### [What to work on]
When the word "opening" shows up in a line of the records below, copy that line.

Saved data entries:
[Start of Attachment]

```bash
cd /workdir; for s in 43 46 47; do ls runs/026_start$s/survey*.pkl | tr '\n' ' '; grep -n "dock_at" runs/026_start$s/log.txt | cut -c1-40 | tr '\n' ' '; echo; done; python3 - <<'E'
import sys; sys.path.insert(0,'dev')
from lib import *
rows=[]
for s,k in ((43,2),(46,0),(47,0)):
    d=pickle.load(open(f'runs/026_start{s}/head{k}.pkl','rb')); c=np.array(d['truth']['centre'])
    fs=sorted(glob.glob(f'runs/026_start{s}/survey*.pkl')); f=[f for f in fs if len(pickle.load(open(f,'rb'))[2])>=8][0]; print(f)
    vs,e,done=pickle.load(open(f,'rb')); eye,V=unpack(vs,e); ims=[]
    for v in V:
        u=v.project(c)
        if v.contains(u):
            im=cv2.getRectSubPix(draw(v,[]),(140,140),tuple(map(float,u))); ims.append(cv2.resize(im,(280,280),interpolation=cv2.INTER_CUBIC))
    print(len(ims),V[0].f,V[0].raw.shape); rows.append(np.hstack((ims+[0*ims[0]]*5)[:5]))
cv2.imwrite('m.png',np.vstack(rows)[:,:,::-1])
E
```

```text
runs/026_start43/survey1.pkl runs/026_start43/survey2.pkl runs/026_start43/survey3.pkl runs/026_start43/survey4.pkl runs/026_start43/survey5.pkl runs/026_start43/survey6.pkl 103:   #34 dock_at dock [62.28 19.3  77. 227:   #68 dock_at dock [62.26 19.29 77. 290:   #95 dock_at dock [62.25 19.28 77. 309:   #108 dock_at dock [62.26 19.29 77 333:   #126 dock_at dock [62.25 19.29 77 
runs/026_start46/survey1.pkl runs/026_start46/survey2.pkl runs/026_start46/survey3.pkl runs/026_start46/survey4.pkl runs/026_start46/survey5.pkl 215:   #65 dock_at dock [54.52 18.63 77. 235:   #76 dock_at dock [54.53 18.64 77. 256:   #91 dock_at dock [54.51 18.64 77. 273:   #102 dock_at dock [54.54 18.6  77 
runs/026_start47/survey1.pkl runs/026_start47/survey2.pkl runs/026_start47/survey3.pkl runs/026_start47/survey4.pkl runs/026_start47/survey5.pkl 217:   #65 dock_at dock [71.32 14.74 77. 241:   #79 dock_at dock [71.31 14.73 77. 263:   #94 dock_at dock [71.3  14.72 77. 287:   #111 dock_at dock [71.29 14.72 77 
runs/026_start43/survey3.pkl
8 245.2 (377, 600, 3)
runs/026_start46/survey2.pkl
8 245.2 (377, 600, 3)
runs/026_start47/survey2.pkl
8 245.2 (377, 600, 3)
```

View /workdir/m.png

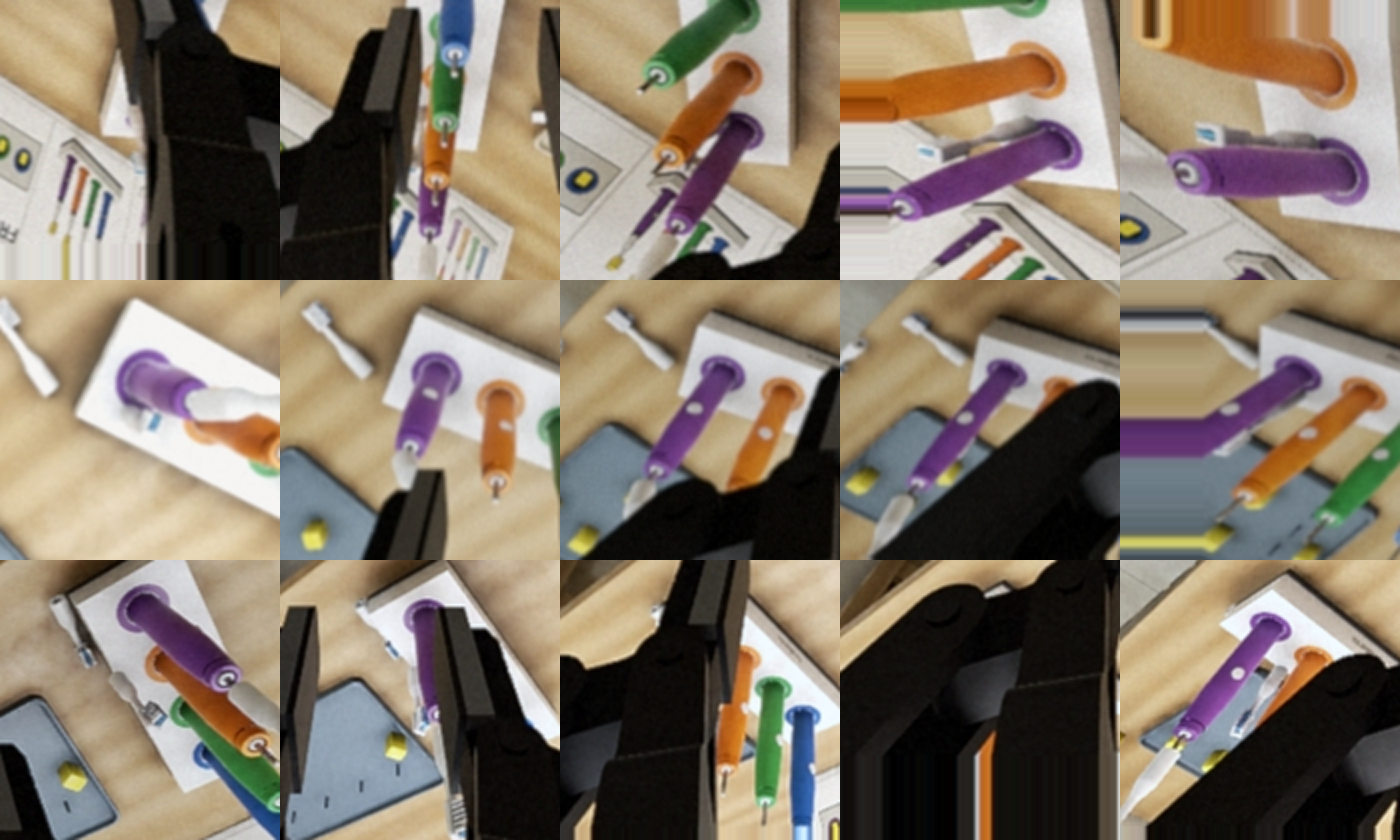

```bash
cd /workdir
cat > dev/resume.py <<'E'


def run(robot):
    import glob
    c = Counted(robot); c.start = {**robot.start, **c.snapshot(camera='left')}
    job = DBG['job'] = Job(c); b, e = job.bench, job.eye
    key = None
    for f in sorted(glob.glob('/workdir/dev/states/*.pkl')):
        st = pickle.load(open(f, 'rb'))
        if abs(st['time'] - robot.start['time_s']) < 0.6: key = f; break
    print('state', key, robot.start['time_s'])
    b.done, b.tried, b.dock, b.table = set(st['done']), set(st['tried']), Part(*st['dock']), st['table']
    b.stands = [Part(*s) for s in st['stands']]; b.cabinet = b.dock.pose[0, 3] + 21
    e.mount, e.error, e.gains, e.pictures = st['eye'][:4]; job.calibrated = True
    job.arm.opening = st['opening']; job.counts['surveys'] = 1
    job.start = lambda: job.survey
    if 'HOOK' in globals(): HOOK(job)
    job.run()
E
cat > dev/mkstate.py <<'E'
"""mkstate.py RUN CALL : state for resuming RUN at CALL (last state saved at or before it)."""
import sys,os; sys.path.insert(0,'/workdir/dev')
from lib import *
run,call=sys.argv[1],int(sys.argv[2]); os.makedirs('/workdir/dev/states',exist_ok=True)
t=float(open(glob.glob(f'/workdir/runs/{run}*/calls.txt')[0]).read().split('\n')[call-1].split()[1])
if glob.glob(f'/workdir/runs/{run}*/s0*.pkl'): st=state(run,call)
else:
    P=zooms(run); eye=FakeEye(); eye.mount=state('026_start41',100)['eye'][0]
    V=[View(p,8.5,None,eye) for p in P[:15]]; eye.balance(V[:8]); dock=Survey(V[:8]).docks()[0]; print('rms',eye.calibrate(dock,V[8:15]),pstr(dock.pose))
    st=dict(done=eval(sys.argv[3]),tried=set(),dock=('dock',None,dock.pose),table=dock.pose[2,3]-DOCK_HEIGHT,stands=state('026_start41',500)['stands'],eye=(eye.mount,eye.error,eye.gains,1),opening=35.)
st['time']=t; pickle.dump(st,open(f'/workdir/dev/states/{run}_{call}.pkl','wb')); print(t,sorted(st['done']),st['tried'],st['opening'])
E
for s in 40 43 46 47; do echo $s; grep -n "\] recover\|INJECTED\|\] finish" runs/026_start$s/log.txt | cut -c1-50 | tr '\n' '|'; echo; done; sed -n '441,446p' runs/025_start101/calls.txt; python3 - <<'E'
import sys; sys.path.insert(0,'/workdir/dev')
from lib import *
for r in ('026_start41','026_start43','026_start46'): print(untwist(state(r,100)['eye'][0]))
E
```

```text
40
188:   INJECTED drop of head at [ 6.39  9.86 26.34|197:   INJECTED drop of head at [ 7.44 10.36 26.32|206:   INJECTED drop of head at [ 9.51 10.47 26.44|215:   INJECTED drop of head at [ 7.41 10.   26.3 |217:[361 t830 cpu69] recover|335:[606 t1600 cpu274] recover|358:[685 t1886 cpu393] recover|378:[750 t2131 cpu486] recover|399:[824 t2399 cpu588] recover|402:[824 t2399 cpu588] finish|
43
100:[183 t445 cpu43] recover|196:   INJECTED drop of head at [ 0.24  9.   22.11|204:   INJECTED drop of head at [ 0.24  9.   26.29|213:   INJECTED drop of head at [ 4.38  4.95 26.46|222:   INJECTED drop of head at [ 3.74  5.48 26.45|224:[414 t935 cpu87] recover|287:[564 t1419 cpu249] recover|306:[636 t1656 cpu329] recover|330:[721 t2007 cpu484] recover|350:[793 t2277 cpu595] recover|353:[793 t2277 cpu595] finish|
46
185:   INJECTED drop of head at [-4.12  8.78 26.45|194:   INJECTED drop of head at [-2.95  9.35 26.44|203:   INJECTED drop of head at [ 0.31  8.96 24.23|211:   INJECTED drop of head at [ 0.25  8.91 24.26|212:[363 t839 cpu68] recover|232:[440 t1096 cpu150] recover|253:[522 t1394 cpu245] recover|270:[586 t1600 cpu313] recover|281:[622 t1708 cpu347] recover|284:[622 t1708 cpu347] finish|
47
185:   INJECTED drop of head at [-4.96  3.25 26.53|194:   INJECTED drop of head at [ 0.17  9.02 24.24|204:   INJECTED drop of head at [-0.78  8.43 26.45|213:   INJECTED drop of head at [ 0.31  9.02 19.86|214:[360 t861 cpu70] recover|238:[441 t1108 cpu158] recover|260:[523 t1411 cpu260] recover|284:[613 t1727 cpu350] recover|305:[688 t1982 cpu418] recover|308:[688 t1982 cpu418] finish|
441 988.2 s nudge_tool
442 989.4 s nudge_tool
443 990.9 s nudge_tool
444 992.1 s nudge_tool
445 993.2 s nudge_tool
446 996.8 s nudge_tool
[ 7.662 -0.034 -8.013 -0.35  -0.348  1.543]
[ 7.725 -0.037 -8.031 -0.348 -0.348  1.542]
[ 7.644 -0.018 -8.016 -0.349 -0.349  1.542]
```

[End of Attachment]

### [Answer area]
    job.arm.opening = st['opening']; job.counts['surveys'] = 1
    st=dict(done=eval(sys.argv[3]),tried=set(),dock=('dock',None,dock.pose),table=dock.pose[2,3]-DOCK_HEIGHT,stands=state('026_start41',500)['stands'],eye=(eye.mount,eye.error,eye.gains,1),opening=35.)
st['time']=t; pickle.dump(st,open(f'/workdir/dev/states/{run}_{call}.pkl','wb')); print(t,sorted(st['done']),st['tried'],st['opening'])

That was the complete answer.